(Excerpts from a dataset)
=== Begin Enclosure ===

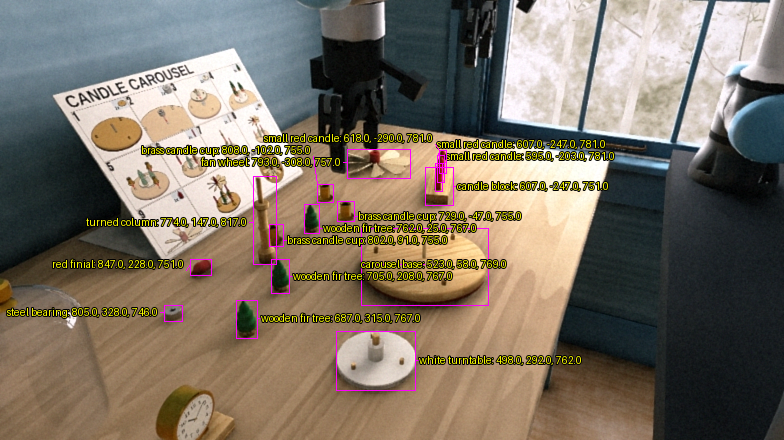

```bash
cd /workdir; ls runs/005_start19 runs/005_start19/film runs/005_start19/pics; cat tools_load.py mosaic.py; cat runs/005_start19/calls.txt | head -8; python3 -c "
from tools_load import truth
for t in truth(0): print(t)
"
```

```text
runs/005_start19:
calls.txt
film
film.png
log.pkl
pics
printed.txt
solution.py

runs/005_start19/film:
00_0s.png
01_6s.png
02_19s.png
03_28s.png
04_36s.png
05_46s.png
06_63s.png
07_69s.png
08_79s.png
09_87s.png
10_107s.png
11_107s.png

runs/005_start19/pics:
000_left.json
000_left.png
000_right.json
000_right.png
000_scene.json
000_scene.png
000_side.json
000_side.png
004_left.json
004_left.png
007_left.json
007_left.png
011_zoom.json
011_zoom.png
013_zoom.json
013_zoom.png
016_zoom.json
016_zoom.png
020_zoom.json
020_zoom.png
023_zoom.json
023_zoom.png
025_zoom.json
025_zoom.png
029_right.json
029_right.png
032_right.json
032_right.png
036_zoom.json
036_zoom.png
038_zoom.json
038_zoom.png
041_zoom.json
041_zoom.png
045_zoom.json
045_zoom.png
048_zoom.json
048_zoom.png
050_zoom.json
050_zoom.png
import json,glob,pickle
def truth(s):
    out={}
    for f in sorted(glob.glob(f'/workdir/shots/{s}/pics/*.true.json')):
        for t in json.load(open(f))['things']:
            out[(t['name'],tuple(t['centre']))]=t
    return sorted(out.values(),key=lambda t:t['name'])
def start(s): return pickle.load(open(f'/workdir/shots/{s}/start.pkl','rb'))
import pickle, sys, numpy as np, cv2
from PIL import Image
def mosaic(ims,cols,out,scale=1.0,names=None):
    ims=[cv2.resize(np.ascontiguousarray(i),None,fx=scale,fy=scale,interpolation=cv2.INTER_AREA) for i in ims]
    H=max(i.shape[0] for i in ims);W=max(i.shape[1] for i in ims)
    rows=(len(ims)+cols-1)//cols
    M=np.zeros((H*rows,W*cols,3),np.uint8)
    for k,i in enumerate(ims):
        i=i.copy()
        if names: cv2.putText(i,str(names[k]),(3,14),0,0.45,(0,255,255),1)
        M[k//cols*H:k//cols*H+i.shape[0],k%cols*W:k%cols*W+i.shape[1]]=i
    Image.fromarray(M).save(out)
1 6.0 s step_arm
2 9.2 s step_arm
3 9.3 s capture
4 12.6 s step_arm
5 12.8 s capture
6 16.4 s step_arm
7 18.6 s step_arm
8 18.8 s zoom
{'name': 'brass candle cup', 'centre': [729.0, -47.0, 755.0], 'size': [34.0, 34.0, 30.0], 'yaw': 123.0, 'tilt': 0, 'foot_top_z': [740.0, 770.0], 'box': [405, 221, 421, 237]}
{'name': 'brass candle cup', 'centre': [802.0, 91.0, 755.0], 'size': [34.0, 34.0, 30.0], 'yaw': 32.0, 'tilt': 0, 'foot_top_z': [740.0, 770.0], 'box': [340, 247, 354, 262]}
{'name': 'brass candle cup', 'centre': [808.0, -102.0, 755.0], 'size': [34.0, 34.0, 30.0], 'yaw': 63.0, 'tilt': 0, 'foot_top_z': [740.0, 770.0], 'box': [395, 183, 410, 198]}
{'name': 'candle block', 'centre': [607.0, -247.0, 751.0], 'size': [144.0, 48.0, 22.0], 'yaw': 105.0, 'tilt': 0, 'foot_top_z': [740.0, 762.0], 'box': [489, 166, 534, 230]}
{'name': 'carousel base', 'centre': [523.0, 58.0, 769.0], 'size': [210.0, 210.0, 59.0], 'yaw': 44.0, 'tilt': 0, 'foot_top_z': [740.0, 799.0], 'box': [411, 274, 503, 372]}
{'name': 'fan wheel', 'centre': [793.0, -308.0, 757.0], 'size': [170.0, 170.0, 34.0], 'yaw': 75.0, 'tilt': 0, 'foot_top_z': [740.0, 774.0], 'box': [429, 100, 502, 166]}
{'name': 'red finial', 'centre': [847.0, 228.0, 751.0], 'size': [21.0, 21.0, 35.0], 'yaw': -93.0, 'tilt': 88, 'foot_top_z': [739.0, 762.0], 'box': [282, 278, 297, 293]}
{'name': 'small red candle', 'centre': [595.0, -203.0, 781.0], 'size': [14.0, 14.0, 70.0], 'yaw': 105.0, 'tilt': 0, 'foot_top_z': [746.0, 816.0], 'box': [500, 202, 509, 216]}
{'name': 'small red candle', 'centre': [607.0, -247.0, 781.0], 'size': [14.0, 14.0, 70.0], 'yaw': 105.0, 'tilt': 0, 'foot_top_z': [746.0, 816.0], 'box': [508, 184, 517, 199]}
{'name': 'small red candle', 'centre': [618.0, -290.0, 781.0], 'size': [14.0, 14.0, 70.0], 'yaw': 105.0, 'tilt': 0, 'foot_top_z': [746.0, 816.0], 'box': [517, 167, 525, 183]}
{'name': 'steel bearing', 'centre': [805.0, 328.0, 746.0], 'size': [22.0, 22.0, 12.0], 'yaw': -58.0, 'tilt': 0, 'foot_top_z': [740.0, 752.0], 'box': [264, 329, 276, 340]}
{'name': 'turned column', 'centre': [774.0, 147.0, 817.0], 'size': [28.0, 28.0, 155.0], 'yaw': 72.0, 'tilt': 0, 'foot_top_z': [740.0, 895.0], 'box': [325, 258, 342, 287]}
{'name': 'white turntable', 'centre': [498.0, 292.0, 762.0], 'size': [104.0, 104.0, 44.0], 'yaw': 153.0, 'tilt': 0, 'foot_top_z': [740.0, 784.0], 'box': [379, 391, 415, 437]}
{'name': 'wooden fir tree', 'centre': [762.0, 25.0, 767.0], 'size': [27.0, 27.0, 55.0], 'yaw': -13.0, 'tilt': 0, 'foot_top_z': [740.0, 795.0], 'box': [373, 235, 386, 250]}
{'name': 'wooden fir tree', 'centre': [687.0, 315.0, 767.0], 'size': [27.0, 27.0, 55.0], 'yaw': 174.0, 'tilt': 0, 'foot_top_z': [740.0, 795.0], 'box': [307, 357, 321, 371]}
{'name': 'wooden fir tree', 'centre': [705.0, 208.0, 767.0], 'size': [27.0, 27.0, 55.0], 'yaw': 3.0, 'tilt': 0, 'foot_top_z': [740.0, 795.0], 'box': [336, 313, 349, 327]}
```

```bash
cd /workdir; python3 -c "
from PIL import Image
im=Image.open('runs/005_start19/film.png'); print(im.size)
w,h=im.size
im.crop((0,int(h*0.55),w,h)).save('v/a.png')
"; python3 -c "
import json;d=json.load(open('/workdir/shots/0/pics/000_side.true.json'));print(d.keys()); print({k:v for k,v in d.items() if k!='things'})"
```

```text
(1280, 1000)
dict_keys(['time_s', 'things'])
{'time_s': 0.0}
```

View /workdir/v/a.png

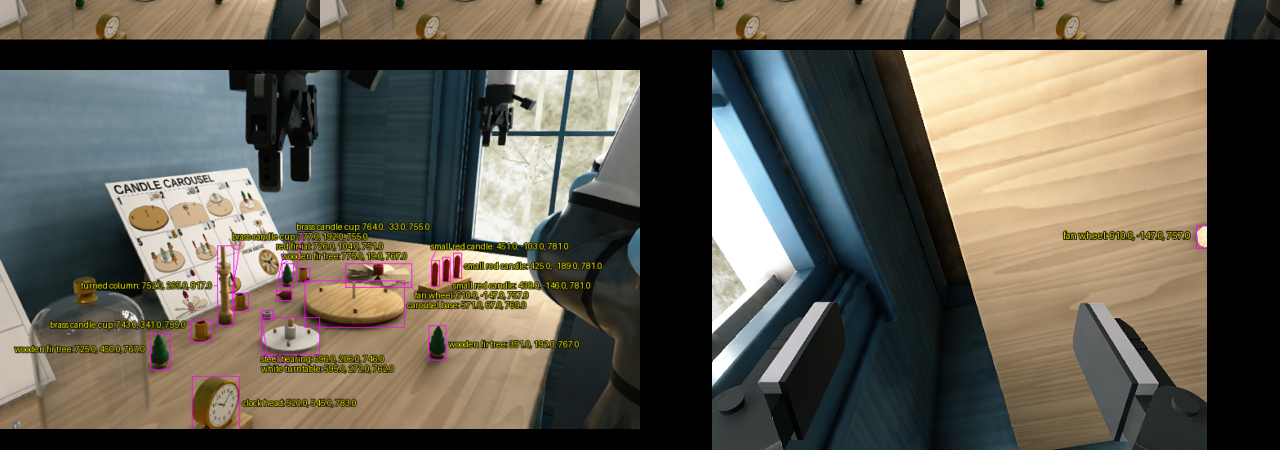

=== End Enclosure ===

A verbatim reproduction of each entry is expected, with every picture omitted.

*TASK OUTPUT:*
```bash
cd /workdir; ls runs/005_start19 runs/005_start19/film runs/005_start19/pics; cat tools_load.py mosaic.py; cat runs/005_start19/calls.txt | head -8; python3 -c "
from tools_load import truth
for t in truth(0): print(t)
"
```

```text
runs/005_start19:
calls.txt
film
film.png
log.pkl
pics
printed.txt
solution.py

runs/005_start19/film:
00_0s.png
01_6s.png
02_19s.png
03_28s.png
04_36s.png
05_46s.png
06_63s.png
07_69s.png
08_79s.png
09_87s.png
10_107s.png
11_107s.png

runs/005_start19/pics:
000_left.json
000_left.png
000_right.json
000_right.png
000_scene.json
000_scene.png
000_side.json
000_side.png
004_left.json
004_left.png
007_left.json
007_left.png
011_zoom.json
011_zoom.png
013_zoom.json
013_zoom.png
016_zoom.json
016_zoom.png
020_zoom.json
020_zoom.png
023_zoom.json
023_zoom.png
025_zoom.json
025_zoom.png
029_right.json
029_right.png
032_right.json
032_right.png
036_zoom.json
036_zoom.png
038_zoom.json
038_zoom.png
041_zoom.json
041_zoom.png
045_zoom.json
045_zoom.png
048_zoom.json
048_zoom.png
050_zoom.json
050_zoom.png
import json,glob,pickle
def truth(s):
    out={}
    for f in sorted(glob.glob(f'/workdir/shots/{s}/pics/*.true.json')):
        for t in json.load(open(f))['things']:
            out[(t['name'],tuple(t['centre']))]=t
    return sorted(out.values(),key=lambda t:t['name'])
def start(s): return pickle.load(open(f'/workdir/shots/{s}/start.pkl','rb'))
import pickle, sys, numpy as np, cv2
from PIL import Image
def mosaic(ims,cols,out,scale=1.0,names=None):
    ims=[cv2.resize(np.ascontiguousarray(i),None,fx=scale,fy=scale,interpolation=cv2.INTER_AREA) for i in ims]
    H=max(i.shape[0] for i in ims);W=max(i.shape[1] for i in ims)
    rows=(len(ims)+cols-1)//cols
    M=np.zeros((H*rows,W*cols,3),np.uint8)
    for k,i in enumerate(ims):
        i=i.copy()
        if names: cv2.putText(i,str(names[k]),(3,14),0,0.45,(0,255,255),1)
        M[k//cols*H:k//cols*H+i.shape[0],k%cols*W:k%cols*W+i.shape[1]]=i
    Image.fromarray(M).save(out)
1 6.0 s step_arm
2 9.2 s step_arm
3 9.3 s capture
4 12.6 s step_arm
5 12.8 s capture
6 16.4 s step_arm
7 18.6 s step_arm
8 18.8 s zoom
{'name': 'brass candle cup', 'centre': [729.0, -47.0, 755.0], 'size': [34.0, 34.0, 30.0], 'yaw': 123.0, 'tilt': 0, 'foot_top_z': [740.0, 770.0], 'box': [405, 221, 421, 237]}
{'name': 'brass candle cup', 'centre': [802.0, 91.0, 755.0], 'size': [34.0, 34.0, 30.0], 'yaw': 32.0, 'tilt': 0, 'foot_top_z': [740.0, 770.0], 'box': [340, 247, 354, 262]}
{'name': 'brass candle cup', 'centre': [808.0, -102.0, 755.0], 'size': [34.0, 34.0, 30.0], 'yaw': 63.0, 'tilt': 0, 'foot_top_z': [740.0, 770.0], 'box': [395, 183, 410, 198]}
{'name': 'candle block', 'centre': [607.0, -247.0, 751.0], 'size': [144.0, 48.0, 22.0], 'yaw': 105.0, 'tilt': 0, 'foot_top_z': [740.0, 762.0], 'box': [489, 166, 534, 230]}
{'name': 'carousel base', 'centre': [523.0, 58.0, 769.0], 'size': [210.0, 210.0, 59.0], 'yaw': 44.0, 'tilt': 0, 'foot_top_z': [740.0, 799.0], 'box': [411, 274, 503, 372]}
{'name': 'fan wheel', 'centre': [793.0, -308.0, 757.0], 'size': [170.0, 170.0, 34.0], 'yaw': 75.0, 'tilt': 0, 'foot_top_z': [740.0, 774.0], 'box': [429, 100, 502, 166]}
{'name': 'red finial', 'centre': [847.0, 228.0, 751.0], 'size': [21.0, 21.0, 35.0], 'yaw': -93.0, 'tilt': 88, 'foot_top_z': [739.0, 762.0], 'box': [282, 278, 297, 293]}
{'name': 'small red candle', 'centre': [595.0, -203.0, 781.0], 'size': [14.0, 14.0, 70.0], 'yaw': 105.0, 'tilt': 0, 'foot_top_z': [746.0, 816.0], 'box': [500, 202, 509, 216]}
{'name': 'small red candle', 'centre': [607.0, -247.0, 781.0], 'size': [14.0, 14.0, 70.0], 'yaw': 105.0, 'tilt': 0, 'foot_top_z': [746.0, 816.0], 'box': [508, 184, 517, 199]}
{'name': 'small red candle', 'centre': [618.0, -290.0, 781.0], 'size': [14.0, 14.0, 70.0], 'yaw': 105.0, 'tilt': 0, 'foot_top_z': [746.0, 816.0], 'box': [517, 167, 525, 183]}
{'name': 'steel bearing', 'centre': [805.0, 328.0, 746.0], 'size': [22.0, 22.0, 12.0], 'yaw': -58.0, 'tilt': 0, 'foot_top_z': [740.0, 752.0], 'box': [264, 329, 276, 340]}
{'name': 'turned column', 'centre': [774.0, 147.0, 817.0], 'size': [28.0, 28.0, 155.0], 'yaw': 72.0, 'tilt': 0, 'foot_top_z': [740.0, 895.0], 'box': [325, 258, 342, 287]}
{'name': 'white turntable', 'centre': [498.0, 292.0, 762.0], 'size': [104.0, 104.0, 44.0], 'yaw': 153.0, 'tilt': 0, 'foot_top_z': [740.0, 784.0], 'box': [379, 391, 415, 437]}
{'name': 'wooden fir tree', 'centre': [762.0, 25.0, 767.0], 'size': [27.0, 27.0, 55.0], 'yaw': -13.0, 'tilt': 0, 'foot_top_z': [740.0, 795.0], 'box': [373, 235, 386, 250]}
{'name': 'wooden fir tree', 'centre': [687.0, 315.0, 767.0], 'size': [27.0, 27.0, 55.0], 'yaw': 174.0, 'tilt': 0, 'foot_top_z': [740.0, 795.0], 'box': [307, 357, 321, 371]}
{'name': 'wooden fir tree', 'centre': [705.0, 208.0, 767.0], 'size': [27.0, 27.0, 55.0], 'yaw': 3.0, 'tilt': 0, 'foot_top_z': [740.0, 795.0], 'box': [336, 313, 349, 327]}
```

```bash
cd /workdir; python3 -c "
from PIL import Image
im=Image.open('runs/005_start19/film.png'); print(im.size)
w,h=im.size
im.crop((0,int(h*0.55),w,h)).save('v/a.png')
"; python3 -c "
import json;d=json.load(open('/workdir/shots/0/pics/000_side.true.json'));print(d.keys()); print({k:v for k,v in d.items() if k!='things'})"
```

```text
(1280, 1000)
dict_keys(['time_s', 'things'])
{'time_s': 0.0}
```

View /workdir/v/a.png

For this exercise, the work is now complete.